There is a lot of misconception surrounding autism and what the disorder really is. For parents, it can be a frightening experience to be told their child is autistic, or to suspect they are showing signs of the disorder. Here’s what you need to know about autism.


What is autism?

Autism Spectrum Disorder (ASD) is a condition that affects a person’s social and communications development. It can be identified by changes to a child’s language and behaviour from around the age of 18 months.


Typically, a child with autism is unable to communicate or behave socially in the same way a child without autism would. The ability or desire to make friends and socialise with other children is not as present in a child on the autism spectrum, and their capability to communicate words to other people is lessened.
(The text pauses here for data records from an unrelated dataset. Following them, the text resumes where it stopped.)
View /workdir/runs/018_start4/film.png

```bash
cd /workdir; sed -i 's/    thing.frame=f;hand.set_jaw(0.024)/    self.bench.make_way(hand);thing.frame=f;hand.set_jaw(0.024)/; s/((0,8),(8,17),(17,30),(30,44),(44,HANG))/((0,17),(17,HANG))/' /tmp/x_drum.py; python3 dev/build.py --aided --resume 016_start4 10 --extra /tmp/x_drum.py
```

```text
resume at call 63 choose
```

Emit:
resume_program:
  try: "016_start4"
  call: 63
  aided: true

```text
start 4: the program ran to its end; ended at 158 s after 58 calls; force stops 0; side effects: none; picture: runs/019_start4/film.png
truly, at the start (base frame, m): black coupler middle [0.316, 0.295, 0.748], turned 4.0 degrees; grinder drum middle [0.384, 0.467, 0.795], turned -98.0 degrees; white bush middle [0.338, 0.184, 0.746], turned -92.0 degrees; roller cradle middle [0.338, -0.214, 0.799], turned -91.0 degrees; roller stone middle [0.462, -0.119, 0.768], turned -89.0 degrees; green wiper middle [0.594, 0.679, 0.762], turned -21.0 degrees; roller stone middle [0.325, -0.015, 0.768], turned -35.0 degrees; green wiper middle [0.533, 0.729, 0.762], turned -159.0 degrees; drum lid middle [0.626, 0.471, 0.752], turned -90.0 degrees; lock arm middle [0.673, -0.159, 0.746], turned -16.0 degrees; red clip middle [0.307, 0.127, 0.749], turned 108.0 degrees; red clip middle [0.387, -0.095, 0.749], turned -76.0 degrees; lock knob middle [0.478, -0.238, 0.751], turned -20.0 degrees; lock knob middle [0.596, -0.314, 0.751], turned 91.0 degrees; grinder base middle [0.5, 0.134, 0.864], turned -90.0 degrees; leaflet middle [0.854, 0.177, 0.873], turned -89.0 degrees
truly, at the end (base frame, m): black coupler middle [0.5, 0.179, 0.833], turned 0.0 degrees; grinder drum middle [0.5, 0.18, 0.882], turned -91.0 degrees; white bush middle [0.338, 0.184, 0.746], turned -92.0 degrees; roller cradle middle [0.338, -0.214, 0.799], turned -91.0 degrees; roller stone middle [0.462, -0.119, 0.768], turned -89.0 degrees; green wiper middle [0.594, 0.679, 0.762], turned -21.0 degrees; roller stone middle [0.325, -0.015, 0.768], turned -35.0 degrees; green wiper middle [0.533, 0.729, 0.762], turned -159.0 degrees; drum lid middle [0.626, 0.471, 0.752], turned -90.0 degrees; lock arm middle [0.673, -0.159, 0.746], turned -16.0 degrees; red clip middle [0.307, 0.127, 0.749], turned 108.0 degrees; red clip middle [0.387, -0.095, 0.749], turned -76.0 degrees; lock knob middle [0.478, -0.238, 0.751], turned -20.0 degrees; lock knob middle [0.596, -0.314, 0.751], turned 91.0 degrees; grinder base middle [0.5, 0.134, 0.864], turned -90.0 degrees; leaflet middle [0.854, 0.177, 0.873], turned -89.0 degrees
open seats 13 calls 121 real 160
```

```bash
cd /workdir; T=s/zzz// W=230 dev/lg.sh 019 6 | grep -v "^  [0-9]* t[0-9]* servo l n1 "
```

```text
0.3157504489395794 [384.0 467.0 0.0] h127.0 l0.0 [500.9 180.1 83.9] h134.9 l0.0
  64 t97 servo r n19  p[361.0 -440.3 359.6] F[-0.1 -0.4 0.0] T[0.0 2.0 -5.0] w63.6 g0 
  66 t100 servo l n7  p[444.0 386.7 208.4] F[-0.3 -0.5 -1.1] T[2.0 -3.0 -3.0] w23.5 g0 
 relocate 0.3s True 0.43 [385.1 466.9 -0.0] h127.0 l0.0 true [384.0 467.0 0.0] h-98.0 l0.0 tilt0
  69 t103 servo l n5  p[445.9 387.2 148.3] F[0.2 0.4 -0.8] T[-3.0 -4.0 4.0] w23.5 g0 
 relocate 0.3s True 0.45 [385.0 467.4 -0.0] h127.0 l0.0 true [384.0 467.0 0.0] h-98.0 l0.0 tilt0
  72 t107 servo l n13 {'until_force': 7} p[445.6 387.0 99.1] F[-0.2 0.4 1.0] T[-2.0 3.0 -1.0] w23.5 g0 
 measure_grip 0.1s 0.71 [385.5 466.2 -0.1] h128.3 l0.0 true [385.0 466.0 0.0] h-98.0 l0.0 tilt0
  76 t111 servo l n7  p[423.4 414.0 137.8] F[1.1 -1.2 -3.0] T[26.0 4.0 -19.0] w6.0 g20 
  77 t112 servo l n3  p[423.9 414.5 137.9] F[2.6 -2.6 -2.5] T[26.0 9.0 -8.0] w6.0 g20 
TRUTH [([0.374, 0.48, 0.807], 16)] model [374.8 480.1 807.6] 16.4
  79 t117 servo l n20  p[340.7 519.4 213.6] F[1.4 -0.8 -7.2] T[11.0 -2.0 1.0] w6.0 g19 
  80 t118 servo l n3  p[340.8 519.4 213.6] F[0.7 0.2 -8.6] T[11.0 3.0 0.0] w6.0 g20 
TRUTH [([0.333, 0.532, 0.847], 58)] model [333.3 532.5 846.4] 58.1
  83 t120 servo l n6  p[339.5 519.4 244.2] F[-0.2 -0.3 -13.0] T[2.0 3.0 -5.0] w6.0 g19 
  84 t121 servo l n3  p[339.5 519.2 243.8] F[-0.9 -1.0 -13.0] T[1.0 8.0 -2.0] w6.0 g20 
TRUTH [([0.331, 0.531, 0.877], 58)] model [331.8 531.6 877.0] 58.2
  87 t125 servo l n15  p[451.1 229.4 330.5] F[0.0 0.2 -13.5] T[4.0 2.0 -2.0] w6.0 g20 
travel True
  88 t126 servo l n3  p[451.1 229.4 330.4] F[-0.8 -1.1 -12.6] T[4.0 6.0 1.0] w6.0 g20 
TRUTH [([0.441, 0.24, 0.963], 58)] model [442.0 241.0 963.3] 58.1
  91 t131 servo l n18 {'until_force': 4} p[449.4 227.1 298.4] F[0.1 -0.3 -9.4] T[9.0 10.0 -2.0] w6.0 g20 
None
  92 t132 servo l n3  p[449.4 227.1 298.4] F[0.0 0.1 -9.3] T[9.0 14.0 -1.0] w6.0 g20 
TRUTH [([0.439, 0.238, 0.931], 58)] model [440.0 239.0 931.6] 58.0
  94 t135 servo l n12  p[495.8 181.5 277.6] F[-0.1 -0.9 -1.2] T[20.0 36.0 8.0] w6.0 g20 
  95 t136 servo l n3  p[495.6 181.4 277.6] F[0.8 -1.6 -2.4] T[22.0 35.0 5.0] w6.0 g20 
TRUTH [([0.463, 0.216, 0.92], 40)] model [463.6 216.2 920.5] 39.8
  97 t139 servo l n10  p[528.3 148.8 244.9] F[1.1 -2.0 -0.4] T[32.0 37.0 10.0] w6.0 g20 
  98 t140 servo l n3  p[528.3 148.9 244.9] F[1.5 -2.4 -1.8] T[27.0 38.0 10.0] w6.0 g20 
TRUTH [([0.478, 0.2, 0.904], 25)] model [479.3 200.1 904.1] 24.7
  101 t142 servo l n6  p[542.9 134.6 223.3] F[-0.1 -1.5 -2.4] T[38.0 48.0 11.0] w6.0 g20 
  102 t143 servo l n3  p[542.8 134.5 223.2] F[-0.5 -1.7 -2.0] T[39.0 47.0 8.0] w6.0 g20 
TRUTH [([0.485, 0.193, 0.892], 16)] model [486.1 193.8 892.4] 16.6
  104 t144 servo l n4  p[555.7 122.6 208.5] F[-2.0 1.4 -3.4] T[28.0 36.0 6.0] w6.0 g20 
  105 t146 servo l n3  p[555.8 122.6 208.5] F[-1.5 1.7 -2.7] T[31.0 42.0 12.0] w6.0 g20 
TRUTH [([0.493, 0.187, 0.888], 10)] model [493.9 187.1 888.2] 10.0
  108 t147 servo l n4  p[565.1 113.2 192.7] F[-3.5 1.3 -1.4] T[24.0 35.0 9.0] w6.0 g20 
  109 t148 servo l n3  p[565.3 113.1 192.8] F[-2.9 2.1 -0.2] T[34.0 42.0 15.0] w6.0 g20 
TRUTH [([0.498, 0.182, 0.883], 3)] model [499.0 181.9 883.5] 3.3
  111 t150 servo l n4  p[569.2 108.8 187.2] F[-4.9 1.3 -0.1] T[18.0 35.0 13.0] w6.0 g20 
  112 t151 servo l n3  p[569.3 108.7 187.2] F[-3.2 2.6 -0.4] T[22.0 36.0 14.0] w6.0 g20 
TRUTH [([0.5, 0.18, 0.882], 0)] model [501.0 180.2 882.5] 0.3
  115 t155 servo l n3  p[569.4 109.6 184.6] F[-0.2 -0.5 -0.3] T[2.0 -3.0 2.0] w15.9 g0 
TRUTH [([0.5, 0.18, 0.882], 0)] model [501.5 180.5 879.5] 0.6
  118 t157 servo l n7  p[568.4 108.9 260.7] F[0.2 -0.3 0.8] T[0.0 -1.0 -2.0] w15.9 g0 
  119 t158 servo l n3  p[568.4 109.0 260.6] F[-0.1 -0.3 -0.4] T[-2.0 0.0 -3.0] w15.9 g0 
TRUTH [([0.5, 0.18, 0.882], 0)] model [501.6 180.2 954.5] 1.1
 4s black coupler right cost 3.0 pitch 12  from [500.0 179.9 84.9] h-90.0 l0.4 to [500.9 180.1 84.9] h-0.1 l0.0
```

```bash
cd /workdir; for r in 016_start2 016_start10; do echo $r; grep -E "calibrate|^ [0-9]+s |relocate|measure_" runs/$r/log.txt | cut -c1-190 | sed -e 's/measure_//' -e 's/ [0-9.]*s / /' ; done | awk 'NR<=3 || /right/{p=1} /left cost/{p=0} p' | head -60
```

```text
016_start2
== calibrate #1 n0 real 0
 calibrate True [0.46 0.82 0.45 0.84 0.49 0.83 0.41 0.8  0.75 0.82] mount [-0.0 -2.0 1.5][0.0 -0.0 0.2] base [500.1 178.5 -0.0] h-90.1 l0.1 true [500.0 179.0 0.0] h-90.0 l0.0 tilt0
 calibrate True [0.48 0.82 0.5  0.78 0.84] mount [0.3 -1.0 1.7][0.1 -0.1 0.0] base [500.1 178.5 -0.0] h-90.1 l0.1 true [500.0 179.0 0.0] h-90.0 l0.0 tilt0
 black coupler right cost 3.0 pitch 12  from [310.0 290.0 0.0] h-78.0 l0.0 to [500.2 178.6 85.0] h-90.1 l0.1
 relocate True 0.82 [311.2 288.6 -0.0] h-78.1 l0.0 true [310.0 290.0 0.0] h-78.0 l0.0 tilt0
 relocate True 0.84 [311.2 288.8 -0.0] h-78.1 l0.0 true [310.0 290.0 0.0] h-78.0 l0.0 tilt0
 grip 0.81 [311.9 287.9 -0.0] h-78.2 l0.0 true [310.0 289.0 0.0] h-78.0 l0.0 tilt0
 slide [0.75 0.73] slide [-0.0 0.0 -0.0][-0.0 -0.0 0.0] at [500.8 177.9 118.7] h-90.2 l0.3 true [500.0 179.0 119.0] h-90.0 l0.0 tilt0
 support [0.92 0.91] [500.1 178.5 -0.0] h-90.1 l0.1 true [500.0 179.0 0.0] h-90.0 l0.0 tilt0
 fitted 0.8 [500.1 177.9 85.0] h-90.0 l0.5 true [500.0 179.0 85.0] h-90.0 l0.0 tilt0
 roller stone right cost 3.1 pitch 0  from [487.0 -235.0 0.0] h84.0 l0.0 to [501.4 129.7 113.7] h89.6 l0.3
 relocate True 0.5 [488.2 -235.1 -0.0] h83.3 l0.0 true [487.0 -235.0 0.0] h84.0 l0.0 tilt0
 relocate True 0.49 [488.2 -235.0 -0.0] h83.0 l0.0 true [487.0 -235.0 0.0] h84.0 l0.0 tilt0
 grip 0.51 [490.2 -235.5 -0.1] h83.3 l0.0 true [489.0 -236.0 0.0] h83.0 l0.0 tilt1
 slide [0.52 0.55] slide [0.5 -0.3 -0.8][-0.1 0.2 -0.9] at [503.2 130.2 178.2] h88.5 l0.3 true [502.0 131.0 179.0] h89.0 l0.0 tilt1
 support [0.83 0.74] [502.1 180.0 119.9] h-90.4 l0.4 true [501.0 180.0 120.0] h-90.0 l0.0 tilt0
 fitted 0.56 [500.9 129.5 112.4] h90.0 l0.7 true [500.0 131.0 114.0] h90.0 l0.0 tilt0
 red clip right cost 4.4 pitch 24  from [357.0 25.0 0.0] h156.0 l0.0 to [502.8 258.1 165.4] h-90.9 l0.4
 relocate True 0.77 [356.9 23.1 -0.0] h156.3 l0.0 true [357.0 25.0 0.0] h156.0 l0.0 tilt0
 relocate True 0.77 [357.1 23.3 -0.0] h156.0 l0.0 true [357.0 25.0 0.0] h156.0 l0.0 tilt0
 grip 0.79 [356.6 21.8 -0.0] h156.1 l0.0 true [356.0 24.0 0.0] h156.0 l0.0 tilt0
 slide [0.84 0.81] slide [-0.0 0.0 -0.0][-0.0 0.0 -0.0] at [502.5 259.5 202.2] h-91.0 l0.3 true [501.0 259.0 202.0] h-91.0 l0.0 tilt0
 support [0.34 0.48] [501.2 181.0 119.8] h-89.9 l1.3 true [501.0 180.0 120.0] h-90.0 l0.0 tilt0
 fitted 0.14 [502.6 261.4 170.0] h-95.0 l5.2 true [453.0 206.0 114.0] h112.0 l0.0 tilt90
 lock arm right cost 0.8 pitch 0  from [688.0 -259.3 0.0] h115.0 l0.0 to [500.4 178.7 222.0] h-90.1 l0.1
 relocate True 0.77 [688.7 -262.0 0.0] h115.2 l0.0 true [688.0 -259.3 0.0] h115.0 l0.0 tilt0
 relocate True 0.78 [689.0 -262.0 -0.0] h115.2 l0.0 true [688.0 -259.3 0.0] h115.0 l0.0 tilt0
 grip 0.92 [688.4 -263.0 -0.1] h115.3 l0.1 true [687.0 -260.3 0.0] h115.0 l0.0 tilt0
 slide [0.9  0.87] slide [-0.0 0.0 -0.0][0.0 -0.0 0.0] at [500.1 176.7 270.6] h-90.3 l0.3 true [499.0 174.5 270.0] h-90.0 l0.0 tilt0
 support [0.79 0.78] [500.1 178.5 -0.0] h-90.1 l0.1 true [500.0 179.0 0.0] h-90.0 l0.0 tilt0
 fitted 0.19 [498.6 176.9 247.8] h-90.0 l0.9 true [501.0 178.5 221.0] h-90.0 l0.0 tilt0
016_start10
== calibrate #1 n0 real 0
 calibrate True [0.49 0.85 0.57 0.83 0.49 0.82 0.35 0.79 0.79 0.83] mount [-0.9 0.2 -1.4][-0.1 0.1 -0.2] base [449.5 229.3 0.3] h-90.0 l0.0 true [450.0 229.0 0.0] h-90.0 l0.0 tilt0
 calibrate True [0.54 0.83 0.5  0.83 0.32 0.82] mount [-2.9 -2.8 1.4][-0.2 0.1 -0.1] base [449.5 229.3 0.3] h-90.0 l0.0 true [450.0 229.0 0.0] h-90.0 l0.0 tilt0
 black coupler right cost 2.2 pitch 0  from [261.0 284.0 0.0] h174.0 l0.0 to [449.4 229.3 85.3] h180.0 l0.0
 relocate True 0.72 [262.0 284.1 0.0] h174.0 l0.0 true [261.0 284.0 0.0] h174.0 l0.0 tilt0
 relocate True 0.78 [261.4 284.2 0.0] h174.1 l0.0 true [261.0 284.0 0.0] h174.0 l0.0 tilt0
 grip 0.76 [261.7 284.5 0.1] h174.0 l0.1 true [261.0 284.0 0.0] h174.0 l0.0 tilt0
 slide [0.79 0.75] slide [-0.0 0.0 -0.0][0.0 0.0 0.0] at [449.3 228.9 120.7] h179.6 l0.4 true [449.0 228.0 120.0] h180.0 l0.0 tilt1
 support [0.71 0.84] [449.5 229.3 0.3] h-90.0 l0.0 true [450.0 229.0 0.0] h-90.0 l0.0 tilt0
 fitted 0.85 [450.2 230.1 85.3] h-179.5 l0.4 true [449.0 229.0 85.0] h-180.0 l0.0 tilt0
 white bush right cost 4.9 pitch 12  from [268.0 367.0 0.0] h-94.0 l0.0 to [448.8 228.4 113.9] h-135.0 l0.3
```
While ASD has been heavily linked to biological and chemical abnormalities in the brain, the reasons for autism are still unknown. A study carried out in April 2013 found that approximately one in every 100 children in Ireland will experience symptoms of autism, with the disorder more commonly found in boys.



The autism spectrum

The reason ASD is referred to as a ‘spectrum’ is that there are many different combinations of symptoms and behavioural changes that a person can have to be considered autistic. This means that two children diagnosed as being on the autism spectrum could quite likely act incredibly different, having differing skill sets.


A number of different disorders are now placed under the banner name of Autism Spectrum Disorder. Disorders such as Asperger Disorder, Pervasive Developmental Disorder Not Otherwise Specified (PDD-NOS), and Childhood Disintegrative Disorder (CDD) are now categorised under this new title, and doctors are less likely to sub-diagnose children using these alternative headings.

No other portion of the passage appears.